Zum 100. Geburtstag des Verlegers: Das Testament des Axel Cäsar Springer

Von Michael Jürgs

Das Internet ist doof? Die "Bild"-Zeitung blöde? Der Kapitalismus ein Irrtum? Was würde Axel Springer sagen, wenn er seinen 100. Geburtstag selbst erleben könnte? Lesen Sie hier, was der große, alte und umstrittene Mann der deutschen Verlagsbranche zu seinem Jubeltag wohl gesagt hätte.

"Bild"-Verleger: 100 Jahre Springer Fotos
DPA

Nehmen wir an: Der 1985 verstorbene Axel Cäsar Springer wäre noch am Leben.

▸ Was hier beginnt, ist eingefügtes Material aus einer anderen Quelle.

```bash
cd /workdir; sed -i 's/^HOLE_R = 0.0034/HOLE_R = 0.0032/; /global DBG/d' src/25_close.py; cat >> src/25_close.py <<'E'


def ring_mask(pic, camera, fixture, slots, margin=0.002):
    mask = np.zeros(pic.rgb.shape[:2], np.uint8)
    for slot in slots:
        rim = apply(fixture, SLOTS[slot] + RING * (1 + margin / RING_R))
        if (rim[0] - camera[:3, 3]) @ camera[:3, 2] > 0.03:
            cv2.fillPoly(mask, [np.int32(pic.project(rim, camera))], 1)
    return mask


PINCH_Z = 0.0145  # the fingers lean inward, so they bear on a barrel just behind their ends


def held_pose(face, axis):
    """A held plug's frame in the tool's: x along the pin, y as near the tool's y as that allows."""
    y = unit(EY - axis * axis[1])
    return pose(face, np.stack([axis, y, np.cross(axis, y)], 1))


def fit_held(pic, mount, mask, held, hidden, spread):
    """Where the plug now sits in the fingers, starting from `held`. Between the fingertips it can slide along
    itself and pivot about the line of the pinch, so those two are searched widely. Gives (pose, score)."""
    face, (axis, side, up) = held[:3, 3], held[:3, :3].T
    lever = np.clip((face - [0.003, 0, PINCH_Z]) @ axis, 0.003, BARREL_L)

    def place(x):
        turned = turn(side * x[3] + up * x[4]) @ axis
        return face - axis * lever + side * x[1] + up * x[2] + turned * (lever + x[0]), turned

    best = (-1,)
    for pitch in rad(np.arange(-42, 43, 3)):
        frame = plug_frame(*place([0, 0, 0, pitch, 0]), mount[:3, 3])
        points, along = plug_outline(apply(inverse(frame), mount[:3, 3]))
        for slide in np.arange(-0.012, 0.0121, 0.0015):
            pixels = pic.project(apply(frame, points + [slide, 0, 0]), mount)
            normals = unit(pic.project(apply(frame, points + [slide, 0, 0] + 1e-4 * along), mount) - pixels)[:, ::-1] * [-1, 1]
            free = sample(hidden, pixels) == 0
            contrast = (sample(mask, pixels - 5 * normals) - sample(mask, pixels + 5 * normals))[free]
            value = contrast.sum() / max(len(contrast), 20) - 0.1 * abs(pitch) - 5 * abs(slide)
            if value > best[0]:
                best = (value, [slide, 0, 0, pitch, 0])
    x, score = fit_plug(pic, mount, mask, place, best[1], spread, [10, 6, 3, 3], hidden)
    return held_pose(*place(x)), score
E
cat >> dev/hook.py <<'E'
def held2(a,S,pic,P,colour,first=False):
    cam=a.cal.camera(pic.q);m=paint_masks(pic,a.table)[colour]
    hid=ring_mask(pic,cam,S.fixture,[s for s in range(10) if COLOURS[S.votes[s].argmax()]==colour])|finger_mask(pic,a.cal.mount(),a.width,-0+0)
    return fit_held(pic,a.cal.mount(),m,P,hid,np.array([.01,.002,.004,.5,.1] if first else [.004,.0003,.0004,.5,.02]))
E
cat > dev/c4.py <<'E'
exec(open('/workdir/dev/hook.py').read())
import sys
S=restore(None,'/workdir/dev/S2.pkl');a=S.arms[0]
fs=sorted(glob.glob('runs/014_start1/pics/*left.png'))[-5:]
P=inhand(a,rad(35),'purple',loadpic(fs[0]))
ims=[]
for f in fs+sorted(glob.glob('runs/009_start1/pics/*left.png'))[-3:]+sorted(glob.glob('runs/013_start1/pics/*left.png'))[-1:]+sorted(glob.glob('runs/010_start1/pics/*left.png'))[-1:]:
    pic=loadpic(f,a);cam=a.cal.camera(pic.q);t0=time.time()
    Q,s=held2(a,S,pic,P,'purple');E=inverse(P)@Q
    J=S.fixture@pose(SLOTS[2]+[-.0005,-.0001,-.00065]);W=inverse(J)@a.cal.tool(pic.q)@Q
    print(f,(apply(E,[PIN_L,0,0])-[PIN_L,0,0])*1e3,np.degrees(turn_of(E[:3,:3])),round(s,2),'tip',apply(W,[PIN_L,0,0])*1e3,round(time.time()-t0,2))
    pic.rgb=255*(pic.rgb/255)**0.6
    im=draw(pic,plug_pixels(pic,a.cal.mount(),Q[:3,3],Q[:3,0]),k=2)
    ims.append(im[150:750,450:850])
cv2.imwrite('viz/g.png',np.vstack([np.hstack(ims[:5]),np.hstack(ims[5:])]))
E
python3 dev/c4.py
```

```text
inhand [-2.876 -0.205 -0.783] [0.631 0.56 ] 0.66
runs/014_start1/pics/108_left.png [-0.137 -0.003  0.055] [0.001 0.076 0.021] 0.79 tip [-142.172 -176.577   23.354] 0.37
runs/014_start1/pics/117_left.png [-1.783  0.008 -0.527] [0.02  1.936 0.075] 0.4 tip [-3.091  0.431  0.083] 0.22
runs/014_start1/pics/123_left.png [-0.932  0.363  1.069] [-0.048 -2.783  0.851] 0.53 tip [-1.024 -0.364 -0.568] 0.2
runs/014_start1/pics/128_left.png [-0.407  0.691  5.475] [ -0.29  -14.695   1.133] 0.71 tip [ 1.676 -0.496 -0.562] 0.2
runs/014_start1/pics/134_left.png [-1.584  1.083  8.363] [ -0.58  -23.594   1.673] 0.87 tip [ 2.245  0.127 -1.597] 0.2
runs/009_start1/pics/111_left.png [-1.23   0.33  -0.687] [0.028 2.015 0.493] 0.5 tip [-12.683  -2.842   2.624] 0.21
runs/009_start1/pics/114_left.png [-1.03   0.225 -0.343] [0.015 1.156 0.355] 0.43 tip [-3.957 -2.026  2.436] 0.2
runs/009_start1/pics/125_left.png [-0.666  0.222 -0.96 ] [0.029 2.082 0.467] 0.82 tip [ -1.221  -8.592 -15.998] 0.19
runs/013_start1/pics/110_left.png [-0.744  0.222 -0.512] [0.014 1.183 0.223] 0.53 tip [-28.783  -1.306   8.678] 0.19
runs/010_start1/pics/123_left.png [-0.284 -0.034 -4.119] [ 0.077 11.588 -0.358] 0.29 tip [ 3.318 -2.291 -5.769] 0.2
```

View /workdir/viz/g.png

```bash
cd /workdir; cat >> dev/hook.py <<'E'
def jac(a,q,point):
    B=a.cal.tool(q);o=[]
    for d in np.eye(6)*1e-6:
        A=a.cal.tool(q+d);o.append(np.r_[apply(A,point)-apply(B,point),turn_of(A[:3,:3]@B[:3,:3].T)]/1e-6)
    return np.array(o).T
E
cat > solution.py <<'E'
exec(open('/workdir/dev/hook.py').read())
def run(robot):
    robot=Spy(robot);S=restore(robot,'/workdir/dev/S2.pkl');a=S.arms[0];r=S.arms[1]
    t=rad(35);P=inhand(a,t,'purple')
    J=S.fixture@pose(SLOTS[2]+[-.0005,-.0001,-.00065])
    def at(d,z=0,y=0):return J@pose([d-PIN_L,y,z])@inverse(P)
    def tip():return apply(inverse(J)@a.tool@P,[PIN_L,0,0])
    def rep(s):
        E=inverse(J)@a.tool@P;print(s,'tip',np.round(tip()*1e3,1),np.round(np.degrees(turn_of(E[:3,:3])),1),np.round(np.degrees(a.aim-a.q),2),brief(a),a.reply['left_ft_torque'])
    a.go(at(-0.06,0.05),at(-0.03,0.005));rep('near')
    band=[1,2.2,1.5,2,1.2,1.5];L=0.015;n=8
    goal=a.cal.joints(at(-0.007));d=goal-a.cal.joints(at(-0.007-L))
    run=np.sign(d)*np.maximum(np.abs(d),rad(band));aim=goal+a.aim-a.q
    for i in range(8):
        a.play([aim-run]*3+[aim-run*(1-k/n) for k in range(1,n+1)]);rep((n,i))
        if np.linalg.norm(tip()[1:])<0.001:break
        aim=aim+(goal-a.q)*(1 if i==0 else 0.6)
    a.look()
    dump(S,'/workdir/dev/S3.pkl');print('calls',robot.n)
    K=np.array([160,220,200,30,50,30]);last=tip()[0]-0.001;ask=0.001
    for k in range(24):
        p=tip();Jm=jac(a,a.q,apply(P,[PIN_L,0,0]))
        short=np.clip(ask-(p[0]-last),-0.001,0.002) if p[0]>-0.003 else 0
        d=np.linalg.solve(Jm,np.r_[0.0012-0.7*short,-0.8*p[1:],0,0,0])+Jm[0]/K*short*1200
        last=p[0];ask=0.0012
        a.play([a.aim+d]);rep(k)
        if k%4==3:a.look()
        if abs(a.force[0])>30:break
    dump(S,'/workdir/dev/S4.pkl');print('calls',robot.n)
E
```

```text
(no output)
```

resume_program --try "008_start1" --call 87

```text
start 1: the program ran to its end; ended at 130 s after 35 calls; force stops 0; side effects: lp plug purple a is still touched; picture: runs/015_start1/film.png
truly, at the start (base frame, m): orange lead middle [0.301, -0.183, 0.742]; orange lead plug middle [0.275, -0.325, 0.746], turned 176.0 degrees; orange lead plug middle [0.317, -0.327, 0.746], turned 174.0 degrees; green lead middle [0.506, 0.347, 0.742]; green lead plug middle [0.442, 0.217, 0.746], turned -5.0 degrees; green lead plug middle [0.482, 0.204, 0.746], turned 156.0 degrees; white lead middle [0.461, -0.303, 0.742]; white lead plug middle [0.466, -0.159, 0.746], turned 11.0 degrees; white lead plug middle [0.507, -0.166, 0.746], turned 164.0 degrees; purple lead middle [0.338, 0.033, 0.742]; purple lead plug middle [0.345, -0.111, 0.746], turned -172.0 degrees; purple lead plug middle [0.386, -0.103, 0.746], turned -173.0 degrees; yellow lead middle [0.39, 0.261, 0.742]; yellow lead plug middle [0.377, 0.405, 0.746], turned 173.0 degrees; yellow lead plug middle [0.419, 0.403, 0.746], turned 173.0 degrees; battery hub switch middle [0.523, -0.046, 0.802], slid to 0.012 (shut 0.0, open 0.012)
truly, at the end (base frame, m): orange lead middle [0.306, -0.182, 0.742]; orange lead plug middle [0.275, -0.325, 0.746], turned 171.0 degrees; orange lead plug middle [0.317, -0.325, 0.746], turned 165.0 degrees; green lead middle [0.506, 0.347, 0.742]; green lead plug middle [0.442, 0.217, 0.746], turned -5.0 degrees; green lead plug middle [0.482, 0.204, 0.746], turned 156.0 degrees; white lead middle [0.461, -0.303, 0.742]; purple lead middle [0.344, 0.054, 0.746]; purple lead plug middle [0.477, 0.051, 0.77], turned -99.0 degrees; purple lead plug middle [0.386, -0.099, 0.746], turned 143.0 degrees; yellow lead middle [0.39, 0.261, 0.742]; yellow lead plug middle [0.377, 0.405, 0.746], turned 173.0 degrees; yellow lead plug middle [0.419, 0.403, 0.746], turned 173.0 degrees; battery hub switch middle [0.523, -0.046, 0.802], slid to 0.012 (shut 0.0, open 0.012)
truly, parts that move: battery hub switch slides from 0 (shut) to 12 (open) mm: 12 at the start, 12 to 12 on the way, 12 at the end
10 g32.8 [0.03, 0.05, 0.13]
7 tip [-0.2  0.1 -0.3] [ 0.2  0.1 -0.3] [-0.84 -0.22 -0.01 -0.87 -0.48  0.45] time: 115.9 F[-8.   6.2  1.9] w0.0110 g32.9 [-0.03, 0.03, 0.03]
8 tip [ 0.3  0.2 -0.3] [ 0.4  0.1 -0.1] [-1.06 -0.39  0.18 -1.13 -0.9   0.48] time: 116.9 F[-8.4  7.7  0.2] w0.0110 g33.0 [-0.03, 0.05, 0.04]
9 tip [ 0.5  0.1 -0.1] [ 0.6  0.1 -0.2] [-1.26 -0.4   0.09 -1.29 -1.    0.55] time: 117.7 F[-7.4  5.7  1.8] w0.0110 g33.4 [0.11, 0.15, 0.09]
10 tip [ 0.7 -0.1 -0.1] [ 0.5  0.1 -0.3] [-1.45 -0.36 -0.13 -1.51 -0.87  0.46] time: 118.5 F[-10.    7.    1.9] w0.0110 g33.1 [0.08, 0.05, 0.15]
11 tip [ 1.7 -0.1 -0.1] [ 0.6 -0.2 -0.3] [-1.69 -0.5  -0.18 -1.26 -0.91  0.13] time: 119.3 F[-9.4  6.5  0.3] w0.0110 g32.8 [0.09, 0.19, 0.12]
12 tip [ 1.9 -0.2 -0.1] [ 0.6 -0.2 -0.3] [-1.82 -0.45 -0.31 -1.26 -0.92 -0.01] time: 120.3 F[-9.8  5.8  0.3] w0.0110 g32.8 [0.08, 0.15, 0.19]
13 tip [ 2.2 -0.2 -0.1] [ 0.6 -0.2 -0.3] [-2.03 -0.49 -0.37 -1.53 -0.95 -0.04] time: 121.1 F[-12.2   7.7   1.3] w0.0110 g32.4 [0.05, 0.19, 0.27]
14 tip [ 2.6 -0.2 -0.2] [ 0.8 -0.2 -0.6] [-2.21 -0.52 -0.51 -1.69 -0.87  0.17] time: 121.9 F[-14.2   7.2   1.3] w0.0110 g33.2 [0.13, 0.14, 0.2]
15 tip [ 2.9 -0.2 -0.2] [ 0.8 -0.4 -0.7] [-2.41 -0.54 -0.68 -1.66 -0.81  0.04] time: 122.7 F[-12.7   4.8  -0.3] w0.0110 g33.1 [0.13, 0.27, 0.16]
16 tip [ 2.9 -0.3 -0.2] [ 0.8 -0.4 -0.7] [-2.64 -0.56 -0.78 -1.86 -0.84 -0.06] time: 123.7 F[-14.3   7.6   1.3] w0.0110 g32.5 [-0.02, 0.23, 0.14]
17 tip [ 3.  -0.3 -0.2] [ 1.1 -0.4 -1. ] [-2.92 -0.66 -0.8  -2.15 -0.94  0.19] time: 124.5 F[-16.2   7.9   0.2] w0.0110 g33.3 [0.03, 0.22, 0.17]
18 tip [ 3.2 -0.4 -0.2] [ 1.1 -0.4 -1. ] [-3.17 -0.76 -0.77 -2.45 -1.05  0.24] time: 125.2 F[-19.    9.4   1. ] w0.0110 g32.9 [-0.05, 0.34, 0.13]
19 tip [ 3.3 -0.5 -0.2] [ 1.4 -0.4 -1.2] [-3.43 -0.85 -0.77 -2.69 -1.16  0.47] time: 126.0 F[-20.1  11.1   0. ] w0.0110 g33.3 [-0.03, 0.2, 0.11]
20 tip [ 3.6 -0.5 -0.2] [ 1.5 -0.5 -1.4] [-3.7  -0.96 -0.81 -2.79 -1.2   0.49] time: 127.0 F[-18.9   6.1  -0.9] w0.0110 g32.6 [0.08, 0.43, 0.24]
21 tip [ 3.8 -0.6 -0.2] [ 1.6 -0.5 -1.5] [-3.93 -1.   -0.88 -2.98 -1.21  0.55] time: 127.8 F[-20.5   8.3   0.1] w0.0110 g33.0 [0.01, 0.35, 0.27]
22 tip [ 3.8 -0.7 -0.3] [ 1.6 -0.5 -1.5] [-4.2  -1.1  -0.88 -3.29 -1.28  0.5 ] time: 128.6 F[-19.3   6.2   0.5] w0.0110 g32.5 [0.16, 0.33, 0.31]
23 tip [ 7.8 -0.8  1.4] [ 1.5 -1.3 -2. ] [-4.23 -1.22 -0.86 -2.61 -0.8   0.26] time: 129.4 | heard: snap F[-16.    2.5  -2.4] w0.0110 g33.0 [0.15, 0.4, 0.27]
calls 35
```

Was hätte den 100-Jährigen beschäftigt?

Einen Staatsakt in Berlin, angeboten von Angela Merkel ihm zu Ehren, dem einzigen Deutschen außer Willy Brandt, der against all odds an die deutsche Einheit glaubte, hatte Axel Springer mit Verweis auf sein doch ziemlich fortgeschrittenes Alter absagen lassen.

Der Verleger, der am 2. Mai 100 wird, lebt seit vielen Jahren zurückgezogen auf Patmos. Entdeckt hatte er die Insel, wo er sich Gott nahe glaubte wie im Land seiner anderen Sehnsucht, Israel, 1974 bei einem Segeltörn mit seiner damaligen Gefährtin Friede Riewerts. Als Griechenland im Euroionischen Meer der Schulden versank, kaufte er nach einem nächtlichen Gebet mit den ortsansässigen Mönchen die ganze Insel und garantierte zudem den Ureinwohnern ein Grundeinkommen auf Lebenszeit. Einzige Bedingung: Sie mussten ab jetzt Steuern bezahlen. Das war für alle eine ganz neue Erfahrung.

Danke, nein, bitte kein Fest! Aber zum Thema "Journalismus - Segen oder Fluch, gestern, heute, morgen" wollte er sich dann doch äußern. Seine Rede wird am 2. Mai über den hauseigenen Kanal "bild.de" in Endlosschleifen versendet. Axel Springer, bei der Aufzeichnung eingerahmt von seiner Frau Friede, 69, und Konzernchef Mathias Döpfner, 49, stellt darin Überlegungen zur Zukunft der Branche an, deren Cäsar er in der Vergangenheit war.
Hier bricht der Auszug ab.